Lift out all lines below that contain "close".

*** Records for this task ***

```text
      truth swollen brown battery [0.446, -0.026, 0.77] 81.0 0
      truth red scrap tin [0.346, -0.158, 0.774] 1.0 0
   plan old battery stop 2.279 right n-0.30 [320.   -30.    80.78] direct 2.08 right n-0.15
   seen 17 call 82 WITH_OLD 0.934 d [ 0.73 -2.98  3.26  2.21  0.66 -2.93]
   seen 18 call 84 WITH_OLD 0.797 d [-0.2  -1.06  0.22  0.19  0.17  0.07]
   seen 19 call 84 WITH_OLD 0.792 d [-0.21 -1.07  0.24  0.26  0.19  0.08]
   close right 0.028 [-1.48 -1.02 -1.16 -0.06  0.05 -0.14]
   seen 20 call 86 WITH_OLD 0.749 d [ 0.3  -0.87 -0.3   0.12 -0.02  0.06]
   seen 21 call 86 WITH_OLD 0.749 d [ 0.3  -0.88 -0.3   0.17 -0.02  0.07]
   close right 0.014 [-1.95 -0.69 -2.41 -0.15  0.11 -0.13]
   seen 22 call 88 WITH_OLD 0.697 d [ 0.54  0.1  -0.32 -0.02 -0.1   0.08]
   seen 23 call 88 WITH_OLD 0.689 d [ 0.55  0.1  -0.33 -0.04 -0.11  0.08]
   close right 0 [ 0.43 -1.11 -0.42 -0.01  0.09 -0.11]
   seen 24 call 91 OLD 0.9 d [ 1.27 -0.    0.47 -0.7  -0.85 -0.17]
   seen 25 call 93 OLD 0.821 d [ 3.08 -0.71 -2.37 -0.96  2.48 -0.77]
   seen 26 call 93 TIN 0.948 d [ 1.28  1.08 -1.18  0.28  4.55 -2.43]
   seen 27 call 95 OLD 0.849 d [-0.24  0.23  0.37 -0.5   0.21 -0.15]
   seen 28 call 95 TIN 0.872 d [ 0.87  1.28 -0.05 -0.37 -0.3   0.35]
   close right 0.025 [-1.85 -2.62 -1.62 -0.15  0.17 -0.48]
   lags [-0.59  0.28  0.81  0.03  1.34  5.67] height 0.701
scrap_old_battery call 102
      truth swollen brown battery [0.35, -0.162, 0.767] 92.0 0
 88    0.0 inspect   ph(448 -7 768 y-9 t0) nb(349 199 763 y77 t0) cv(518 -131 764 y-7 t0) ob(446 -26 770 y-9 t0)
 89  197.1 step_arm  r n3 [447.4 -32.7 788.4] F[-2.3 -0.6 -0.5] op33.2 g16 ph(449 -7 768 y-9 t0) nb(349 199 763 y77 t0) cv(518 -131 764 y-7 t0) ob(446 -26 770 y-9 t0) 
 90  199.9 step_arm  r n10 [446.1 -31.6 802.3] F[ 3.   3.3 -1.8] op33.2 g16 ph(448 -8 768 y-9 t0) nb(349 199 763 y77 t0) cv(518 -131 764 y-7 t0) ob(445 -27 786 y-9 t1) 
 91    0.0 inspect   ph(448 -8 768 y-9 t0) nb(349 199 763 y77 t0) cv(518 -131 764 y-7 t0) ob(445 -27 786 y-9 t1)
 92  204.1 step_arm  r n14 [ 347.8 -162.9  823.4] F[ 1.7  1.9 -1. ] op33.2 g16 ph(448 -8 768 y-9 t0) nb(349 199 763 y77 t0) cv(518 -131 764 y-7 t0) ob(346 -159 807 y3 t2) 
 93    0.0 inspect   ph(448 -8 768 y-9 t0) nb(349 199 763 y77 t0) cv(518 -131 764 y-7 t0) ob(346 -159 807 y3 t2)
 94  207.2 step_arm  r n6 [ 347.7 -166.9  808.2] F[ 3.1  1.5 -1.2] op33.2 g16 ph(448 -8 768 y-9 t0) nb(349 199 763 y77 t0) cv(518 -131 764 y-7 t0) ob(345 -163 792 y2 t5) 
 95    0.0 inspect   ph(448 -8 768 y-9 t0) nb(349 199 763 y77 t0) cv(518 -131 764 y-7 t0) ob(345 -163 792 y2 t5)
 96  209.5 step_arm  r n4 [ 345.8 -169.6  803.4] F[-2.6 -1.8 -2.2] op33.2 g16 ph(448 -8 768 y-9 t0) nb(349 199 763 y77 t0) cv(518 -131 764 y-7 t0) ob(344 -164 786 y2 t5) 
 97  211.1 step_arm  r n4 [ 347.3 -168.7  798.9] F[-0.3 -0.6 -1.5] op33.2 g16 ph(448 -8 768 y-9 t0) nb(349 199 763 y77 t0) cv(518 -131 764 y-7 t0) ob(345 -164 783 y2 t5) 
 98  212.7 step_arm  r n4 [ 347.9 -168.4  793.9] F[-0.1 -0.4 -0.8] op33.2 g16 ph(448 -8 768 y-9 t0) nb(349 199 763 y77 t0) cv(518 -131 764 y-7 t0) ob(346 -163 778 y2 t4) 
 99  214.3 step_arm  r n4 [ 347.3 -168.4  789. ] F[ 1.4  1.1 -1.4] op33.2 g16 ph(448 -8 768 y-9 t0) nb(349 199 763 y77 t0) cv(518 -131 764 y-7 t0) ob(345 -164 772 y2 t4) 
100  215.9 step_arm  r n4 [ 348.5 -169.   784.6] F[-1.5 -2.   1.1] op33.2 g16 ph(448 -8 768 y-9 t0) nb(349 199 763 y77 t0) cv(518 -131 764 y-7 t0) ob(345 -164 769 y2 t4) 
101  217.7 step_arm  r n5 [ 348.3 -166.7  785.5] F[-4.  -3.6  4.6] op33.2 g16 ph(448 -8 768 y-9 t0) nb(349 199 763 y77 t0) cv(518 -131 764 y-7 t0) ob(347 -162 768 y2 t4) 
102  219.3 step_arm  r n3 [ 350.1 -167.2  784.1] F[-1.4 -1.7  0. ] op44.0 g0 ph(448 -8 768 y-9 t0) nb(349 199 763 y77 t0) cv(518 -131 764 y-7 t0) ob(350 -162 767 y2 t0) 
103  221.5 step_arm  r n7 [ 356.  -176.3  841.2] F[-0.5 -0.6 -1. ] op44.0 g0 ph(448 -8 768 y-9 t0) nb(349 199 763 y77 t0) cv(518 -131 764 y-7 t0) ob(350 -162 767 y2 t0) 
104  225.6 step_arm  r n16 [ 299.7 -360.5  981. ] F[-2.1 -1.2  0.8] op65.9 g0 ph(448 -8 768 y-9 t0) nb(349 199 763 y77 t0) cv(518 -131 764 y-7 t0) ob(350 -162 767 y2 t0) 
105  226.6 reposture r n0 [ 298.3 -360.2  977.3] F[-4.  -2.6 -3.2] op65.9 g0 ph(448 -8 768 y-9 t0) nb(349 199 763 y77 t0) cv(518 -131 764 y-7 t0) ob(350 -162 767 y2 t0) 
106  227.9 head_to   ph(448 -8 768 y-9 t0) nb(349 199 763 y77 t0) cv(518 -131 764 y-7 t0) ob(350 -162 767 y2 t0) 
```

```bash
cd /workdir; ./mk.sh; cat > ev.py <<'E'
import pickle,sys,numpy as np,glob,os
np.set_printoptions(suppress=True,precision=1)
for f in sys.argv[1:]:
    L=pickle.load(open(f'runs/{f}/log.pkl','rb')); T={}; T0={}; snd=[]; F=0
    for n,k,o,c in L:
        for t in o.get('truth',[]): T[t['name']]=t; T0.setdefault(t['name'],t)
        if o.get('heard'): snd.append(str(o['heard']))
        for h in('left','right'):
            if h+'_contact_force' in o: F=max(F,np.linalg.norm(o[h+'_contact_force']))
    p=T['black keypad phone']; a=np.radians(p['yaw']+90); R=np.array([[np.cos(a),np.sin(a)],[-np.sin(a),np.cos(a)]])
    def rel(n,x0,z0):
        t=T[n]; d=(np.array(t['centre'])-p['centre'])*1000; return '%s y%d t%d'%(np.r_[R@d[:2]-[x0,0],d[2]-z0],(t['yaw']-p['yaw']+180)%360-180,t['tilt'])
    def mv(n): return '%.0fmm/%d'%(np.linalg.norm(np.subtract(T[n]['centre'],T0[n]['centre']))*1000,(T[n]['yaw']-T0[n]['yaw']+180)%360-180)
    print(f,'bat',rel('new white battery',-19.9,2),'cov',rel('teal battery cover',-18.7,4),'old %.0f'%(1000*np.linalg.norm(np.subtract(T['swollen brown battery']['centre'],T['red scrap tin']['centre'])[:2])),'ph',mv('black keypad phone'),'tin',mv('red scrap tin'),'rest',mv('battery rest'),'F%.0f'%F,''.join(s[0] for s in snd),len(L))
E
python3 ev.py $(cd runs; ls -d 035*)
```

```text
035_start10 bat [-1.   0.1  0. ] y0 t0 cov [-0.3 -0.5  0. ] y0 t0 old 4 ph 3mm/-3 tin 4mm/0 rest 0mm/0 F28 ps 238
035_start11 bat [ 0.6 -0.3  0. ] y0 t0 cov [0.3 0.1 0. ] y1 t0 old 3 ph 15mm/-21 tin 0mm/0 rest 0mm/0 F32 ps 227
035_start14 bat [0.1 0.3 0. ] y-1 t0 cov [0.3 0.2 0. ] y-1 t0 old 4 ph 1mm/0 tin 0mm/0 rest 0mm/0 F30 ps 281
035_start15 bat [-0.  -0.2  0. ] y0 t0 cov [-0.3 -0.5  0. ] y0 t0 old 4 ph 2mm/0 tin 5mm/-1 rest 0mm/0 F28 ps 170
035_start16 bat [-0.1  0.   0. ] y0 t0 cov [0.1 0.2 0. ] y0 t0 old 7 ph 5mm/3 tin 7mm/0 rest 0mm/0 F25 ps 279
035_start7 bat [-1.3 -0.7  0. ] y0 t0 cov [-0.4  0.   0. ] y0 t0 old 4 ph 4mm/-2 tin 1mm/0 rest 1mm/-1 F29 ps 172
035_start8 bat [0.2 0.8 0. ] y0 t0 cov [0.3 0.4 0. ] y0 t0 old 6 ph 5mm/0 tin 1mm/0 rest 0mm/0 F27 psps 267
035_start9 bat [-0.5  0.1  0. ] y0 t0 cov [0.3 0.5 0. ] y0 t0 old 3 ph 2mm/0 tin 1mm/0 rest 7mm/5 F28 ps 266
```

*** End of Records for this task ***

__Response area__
   close right 0.028 [-1.48 -1.02 -1.16 -0.06  0.05 -0.14]
   close right 0.014 [-1.95 -0.69 -2.41 -0.15  0.11 -0.13]
   close right 0 [ 0.43 -1.11 -0.42 -0.01  0.09 -0.11]
   close right 0.025 [-1.85 -2.62 -1.62 -0.15  0.17 -0.48]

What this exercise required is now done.